— Вы наверняка знаете из писем Флобера, что он собирал вещи — прядки волос, носовой платок, туфельки —своей возлюбленной, Луизы Колетт, которая вдохновила его на написание «Мадам Бовари» и с которой он, как описано в романе, предавался любви в уездных гостиницах и каретах; он хранил их в ящике, иногда доставал посмотреть, а глядя на туфельки, представлял, как она ходит.
— Нет, этого я не знал, — ответил он.
— Я тоже сильно любил одну женщину, Орхан-бей. Настолько, чтобы собирать ее волосы, носовые платки, все еще вещи и годами находить в них утешение. Я могу вам искренне поведать свою историю жизни?
— Конечно, пожалуйста.
Во время той нашей первой встрече в ресторане «Хюн-кяр», открывшемся на месте закрывшегося «Фойе», я три часа рассказывал ему о себе, так, как получилось и хотелось, но беспорядочно, перескакивая с одного на другое. Меня охватило чрезвычайное волнение, я выпил три двойных порции ракы и, думаю, от переживаний изобразил все, произошедшее со мной, как нечто заурядное.

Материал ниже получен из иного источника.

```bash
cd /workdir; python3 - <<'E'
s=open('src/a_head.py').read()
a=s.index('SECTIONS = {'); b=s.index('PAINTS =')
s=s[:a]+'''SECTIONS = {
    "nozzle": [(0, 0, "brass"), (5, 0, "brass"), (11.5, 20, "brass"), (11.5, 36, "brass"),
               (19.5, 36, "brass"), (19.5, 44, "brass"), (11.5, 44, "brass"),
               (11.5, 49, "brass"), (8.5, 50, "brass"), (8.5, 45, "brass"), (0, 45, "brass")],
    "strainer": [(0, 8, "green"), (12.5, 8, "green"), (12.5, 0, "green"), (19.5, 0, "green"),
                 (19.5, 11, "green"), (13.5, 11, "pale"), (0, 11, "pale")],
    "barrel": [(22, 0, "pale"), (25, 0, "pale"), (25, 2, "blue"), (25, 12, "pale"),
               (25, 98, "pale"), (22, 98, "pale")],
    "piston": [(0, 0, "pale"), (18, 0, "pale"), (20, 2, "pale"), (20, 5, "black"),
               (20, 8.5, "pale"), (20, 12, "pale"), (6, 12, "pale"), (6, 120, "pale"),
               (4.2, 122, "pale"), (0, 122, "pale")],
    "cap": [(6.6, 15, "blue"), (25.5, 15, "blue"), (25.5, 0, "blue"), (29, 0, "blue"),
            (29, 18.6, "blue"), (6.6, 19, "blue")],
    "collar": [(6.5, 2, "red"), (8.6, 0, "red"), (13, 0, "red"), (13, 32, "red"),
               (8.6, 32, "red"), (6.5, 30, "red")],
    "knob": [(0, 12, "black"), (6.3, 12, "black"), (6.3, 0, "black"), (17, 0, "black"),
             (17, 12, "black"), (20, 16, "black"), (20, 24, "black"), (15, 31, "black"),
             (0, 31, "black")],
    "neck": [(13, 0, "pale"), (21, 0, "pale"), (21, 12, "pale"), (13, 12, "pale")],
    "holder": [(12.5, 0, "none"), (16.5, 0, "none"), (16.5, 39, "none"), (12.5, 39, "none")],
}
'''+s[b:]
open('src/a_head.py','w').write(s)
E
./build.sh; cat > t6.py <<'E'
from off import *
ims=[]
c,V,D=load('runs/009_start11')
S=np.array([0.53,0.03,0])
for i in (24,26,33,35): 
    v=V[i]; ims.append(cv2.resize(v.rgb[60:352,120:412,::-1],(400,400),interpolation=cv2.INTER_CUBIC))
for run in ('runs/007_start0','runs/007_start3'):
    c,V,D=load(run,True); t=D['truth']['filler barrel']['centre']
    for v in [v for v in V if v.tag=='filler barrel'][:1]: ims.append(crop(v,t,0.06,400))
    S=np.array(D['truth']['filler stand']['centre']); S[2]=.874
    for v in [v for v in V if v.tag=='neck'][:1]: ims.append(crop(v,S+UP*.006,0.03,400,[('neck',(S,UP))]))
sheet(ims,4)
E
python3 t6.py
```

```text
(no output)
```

— Я был знаком с Фюсун, — сказал Орхан-бей. — И помолвку вашу в «Хилтоне» помню. Я очень расстроился, когда Фюсун погибла. Она работала тут в бутике неподалеку. На вашей помолвке мы тоже с ней танцевали.
— В самом деле? Какой она была необыкновенный человек, правда? Не из-за своей красоты, Орхан-бей... Я говорю о ее душе. О чем вы разговаривали тогда?
— Если у вас и в самом деле есть все вещи Фюсун, я бы хотел на них взглянуть.
Сначала, проявив искренний интерес к моей коллекции, он пришел в Чукурджуму и был потрясен, не пытаясь это даже скрывать. Брал какой-нибудь предмет в руку, например желтые туфли Фюсун, которые были на ней, когда я впервые увидел ее в бутике «Шанзелизе», интересовался его историей, а я рассказывал.
Позднее мы стали встречаться чаще. Когда я бывал в Стамбуле, он раз в неделю приходил ко мне на чердак, расспрашивал о вещах в музее, о том, почему они лежат в тех или иных коробках или витринах, а в романе должны описываться в той или иной главе, а я с удовольствием открывал ему их тайну. Мне нравилось видеть, что он внимательно ловит каждое мое слово, это тешило мою гордость.
— Заканчивайте ваш роман поскорее, чтобы любопытные приходили в мой музей с книгой. Когда они будут ходить от витрины к витрине, чтобы вблизи почувствовать мою любовь к Фюсун, я поприветствую их из моей чердачной комнаты прямо в пижаме.
— Вы же тоже не можете закончить ваш музей, Ке-маль-бей, — замечал мне Орхан-бей.
— В мире еще так много музеев, которых я не видел, — говорил я, улыбаясь. И кто знает, в который раз принимался рассказывать ему, какое воздействие оказывает на меня их тишина, старался объяснить, почему в каком-нибудь далеком городке, в каком-нибудь богом забытом музее на окраине города, я чувствую себя счастливым оттого, что, прячась от взглядов смотрителя, прогуливаюсь по пустым залам.